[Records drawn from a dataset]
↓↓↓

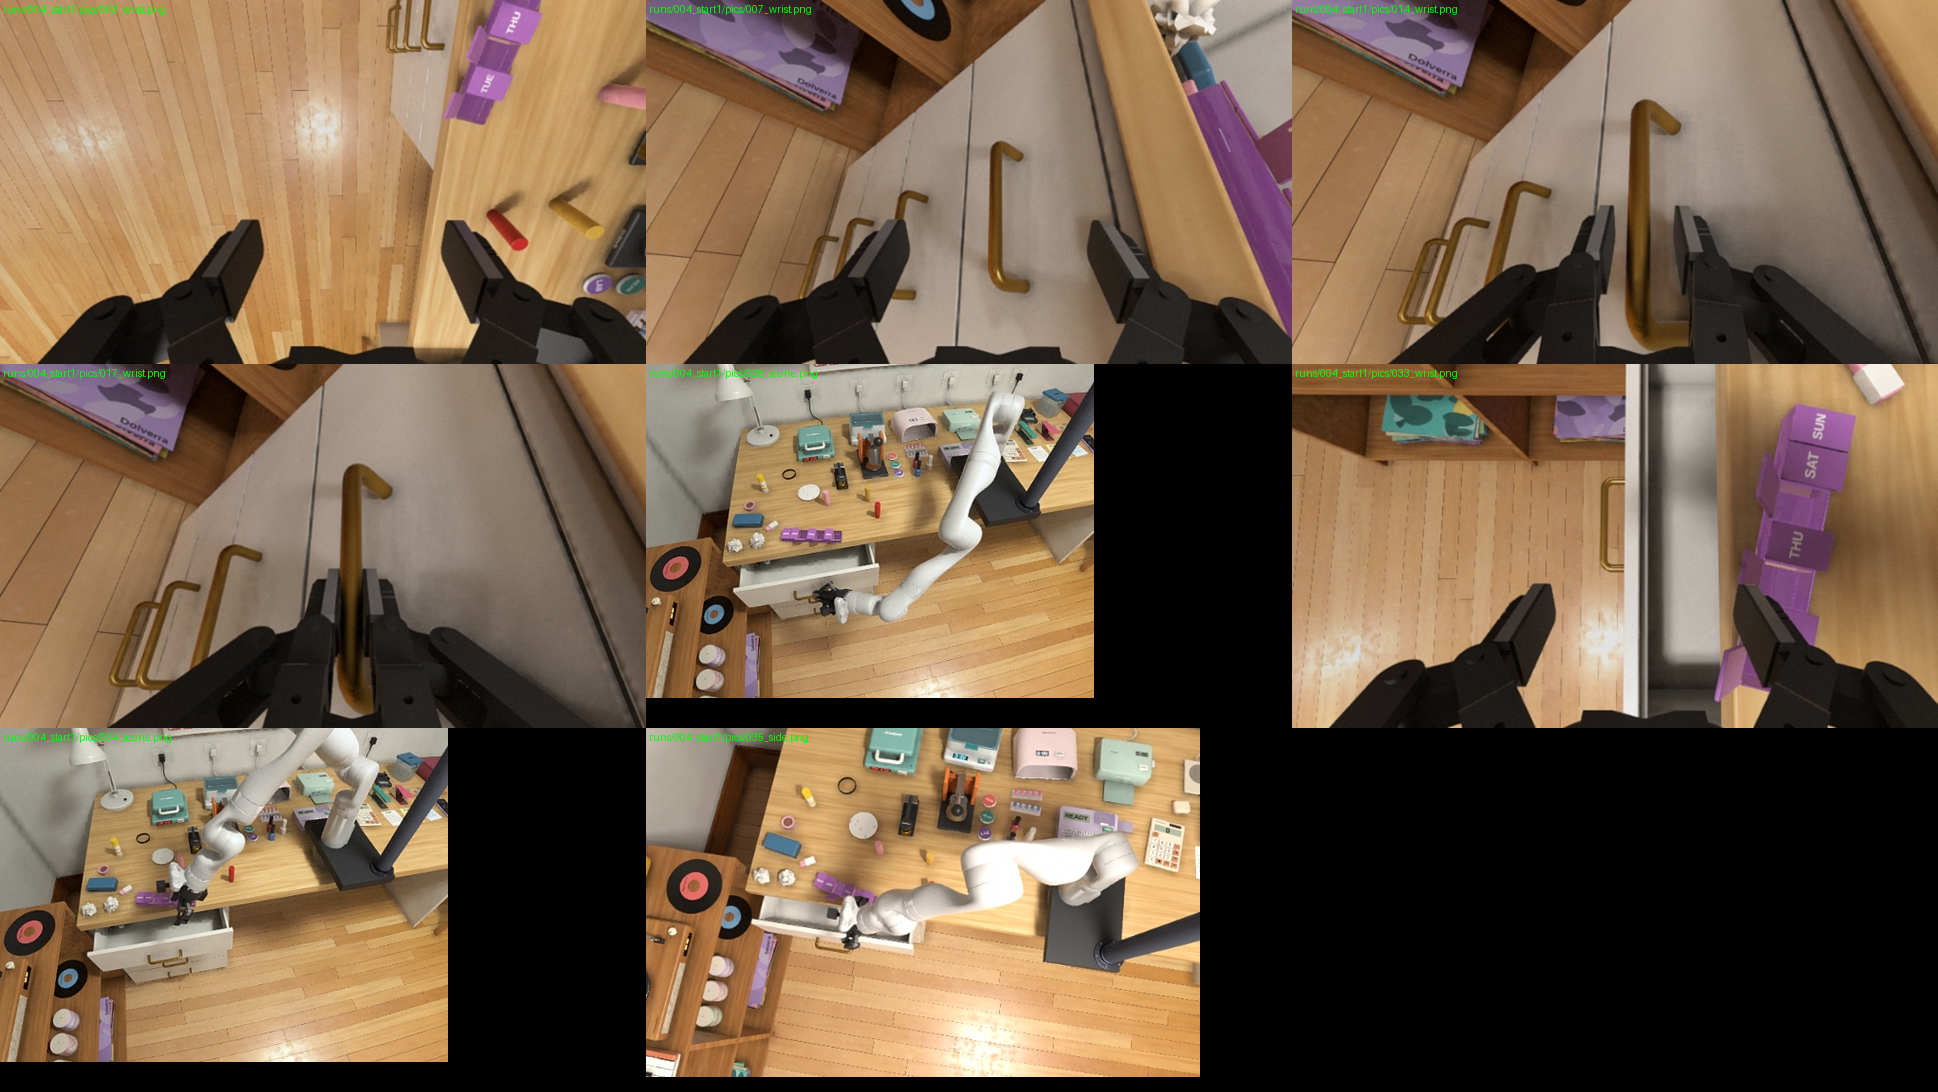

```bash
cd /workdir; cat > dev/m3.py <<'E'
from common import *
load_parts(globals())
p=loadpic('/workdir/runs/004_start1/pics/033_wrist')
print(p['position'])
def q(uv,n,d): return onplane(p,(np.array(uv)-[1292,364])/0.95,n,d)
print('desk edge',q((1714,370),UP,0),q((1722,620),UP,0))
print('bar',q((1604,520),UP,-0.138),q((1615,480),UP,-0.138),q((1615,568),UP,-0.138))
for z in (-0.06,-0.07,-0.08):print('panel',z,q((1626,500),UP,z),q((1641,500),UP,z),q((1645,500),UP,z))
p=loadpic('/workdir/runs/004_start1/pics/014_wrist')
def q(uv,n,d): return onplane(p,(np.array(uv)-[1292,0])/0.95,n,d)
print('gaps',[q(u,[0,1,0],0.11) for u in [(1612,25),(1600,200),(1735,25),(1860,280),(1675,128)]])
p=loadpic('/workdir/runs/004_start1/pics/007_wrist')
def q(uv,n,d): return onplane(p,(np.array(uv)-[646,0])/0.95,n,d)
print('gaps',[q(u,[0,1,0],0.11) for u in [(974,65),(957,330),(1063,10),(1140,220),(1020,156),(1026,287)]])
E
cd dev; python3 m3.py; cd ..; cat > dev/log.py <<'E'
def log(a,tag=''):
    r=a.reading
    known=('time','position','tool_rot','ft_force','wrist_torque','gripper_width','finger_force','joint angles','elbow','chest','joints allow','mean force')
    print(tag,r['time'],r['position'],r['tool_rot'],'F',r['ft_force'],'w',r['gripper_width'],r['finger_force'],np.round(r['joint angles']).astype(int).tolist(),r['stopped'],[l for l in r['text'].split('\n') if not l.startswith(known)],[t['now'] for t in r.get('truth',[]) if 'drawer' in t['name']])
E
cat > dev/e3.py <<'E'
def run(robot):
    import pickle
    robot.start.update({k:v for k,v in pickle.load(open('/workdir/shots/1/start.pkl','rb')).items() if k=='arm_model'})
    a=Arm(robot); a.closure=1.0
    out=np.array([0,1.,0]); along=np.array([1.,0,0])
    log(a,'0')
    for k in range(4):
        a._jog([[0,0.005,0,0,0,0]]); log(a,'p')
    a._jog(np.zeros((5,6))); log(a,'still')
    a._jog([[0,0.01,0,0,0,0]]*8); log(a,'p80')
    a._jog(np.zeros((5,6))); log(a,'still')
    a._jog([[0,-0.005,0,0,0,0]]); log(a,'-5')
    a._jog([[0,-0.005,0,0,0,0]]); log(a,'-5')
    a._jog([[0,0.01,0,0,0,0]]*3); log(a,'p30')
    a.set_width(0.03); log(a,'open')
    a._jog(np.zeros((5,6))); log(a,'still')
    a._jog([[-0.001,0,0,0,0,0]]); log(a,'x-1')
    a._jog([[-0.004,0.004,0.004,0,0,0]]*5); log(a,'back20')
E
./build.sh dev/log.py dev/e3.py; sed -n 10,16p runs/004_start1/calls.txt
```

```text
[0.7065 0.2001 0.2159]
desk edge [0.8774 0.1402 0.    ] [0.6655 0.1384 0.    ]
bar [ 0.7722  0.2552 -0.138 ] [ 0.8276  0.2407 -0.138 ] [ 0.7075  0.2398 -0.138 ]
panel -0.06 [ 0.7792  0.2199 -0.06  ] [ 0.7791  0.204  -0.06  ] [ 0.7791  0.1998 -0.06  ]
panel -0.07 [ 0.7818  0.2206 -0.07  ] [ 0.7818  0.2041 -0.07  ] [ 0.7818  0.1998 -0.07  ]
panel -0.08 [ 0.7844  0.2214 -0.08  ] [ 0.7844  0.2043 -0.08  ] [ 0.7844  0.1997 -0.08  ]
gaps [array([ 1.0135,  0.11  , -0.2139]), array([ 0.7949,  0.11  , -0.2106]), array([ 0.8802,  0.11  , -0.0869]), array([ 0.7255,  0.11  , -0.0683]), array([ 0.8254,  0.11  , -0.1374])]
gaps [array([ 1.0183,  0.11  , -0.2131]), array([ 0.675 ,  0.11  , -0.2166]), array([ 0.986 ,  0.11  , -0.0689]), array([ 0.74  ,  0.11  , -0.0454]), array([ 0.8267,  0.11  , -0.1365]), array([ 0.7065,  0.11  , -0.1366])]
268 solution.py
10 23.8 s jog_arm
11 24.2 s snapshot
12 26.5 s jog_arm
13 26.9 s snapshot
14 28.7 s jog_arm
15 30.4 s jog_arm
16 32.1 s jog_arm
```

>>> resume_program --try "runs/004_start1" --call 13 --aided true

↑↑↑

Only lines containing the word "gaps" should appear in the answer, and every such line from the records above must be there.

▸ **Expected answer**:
print('gaps',[q(u,[0,1,0],0.11) for u in [(1612,25),(1600,200),(1735,25),(1860,280),(1675,128)]])
print('gaps',[q(u,[0,1,0],0.11) for u in [(974,65),(957,330),(1063,10),(1140,220),(1020,156),(1026,287)]])
gaps [array([ 1.0135,  0.11  , -0.2139]), array([ 0.7949,  0.11  , -0.2106]), array([ 0.8802,  0.11  , -0.0869]), array([ 0.7255,  0.11  , -0.0683]), array([ 0.8254,  0.11  , -0.1374])]
gaps [array([ 1.0183,  0.11  , -0.2131]), array([ 0.675 ,  0.11  , -0.2166]), array([ 0.986 ,  0.11  , -0.0689]), array([ 0.74  ,  0.11  , -0.0454]), array([ 0.8267,  0.11  , -0.1365]), array([ 0.7065,  0.11  , -0.1366])]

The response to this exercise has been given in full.